9/11, Baghdad: Same Thing?

David Chens Saturday story, Baghdad Bombing Brings Back Memories of 9/11, likened the terrorist annihilation of the World Trade Center to the U.S. bombing of Iraqi forces in Baghdad.

They watched it from the streets. They watched it from their offices. And to many New Yorkers, the scenes of a city under siege were achingly familiar. New Yorkers watching the televised bombing of Baghdad yesterday said they were riveted by the raw and uninterrupted display of American military might. But for some, the bombing brought back particularly visceral and chilling memories. They could not help thinking about Sept. 11, and how New York, too, was once under assault from the skies.

Never mind that one incident involved terrorists attacking innocent civilians, the other the U.S. military liberating a country from a dictator.

Even Bushs Allies Hate Him

Delaying Talk About the Cost of War by Richard Stevenson on Sunday pulled together a host of partisan complaints about Bush to suggest some kind of conspiracy of secrecy emanating from the Bush administration: The White House's reticence about war costs has crystallized a sense among its political opponents, some independent observers and even some Republicans that Mr. Bush is willing to suppress information that threatens his agenda. They said it fit a pattern in which the administration had been far from forthcoming on matters including Vice President Dick Cheney's energy task force and providing information on detainees taken into custody after the Sept. 11 terrorist attacks.

After quoting a presidential scholar who said: "The Bush style is to ignore that which is difficult or awkward, Stevenson followed up: Indeed, frustration with the lack of information from the administration has bubbled up in recent weeks even among some of the administration's strongest allies. No answers, Sen. Chuck Hagel, Republican of Nebraska, told reporters in exasperation after the administration declined to send witnesses to a Senate Foreign Relations Committee hearing this month on postwar reconstruction costs in Iraq.

Sen. Chuck Hagel, one of the administrations strongest allies? Since when?

The Times knows better. Back in August the paper ran a story, Top Republicans Break With Bush on Iraq Strategy, which included this line: Sen. Hagel, who was among the earliest voices to question Mr. Bush's approach to Iraq, said today that the Central Intelligence Agency had absolutely no evidence that Iraq possesses or will soon possess nuclear weapons.

Pleading Democrats Try To Halt Record Republican Deficits

Carl Hulse and David Firestones Sunday story on politics during wartime that implied Congressional Republicans were doing something unseemly by continuing to push Republican legislation.

Though Democrats pleaded for a halt after the war began, they wrote, the Republican leaders of the House and Senate chose not to stop their march toward tax cuts and record deficits, pausing only to pass resolutions in support of the troops and the president. In doing so, they were executing a plan agreed upon weeks ago to keep pressing their legislative program even if the bombs began to fall.

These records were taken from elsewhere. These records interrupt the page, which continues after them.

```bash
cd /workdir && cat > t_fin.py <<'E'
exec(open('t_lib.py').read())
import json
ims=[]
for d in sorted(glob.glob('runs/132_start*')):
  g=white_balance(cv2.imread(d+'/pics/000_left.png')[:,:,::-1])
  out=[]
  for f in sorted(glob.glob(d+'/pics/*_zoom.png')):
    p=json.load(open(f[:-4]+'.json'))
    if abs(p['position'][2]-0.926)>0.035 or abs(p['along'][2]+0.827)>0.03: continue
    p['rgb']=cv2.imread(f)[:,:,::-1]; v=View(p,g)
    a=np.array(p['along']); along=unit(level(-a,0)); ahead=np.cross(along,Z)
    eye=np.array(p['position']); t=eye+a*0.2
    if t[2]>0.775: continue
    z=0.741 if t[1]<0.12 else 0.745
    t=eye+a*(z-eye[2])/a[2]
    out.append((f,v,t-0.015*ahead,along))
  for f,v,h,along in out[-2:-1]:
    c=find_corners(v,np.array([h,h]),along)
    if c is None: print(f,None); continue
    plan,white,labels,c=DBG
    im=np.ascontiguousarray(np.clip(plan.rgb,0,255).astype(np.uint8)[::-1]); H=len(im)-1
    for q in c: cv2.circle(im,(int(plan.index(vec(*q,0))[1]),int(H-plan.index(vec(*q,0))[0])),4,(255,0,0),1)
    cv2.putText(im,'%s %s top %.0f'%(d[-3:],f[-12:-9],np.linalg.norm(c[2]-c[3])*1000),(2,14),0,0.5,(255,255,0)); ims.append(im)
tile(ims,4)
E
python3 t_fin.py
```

Colin Powell, Non-Frightening Bushie

Liberal Bill Keller, a managing editor for the Times turned op-ed writer, reluctantly came out in favor of the Iraq war recently, though in the most condescending terms imaginable (The I-Can't-Believe-I'm-a-Hawk Club ). In his Saturday opinion piece, Keller pleaded for Secretary of State Colin Powell to resign:

Keller admitted: I can't count the number of times in the past two years I've heard occasionally from my own lips the observation that the Bush administration would be a much scarier outfit without Colin Powell. Allied diplomats, international businessmen and the American foreign policy mainstream have regarded him as the lone grown-up in an administration with a teenager's twitchy metabolism and self-centered view of the world. He was the one who acknowledged that other countries had legitimate interests, and that in the application of America's unmatched power there was a case for generosity because what goes around comes around. His pragmatic caution offset a moralism that sometimes verged on recklessness.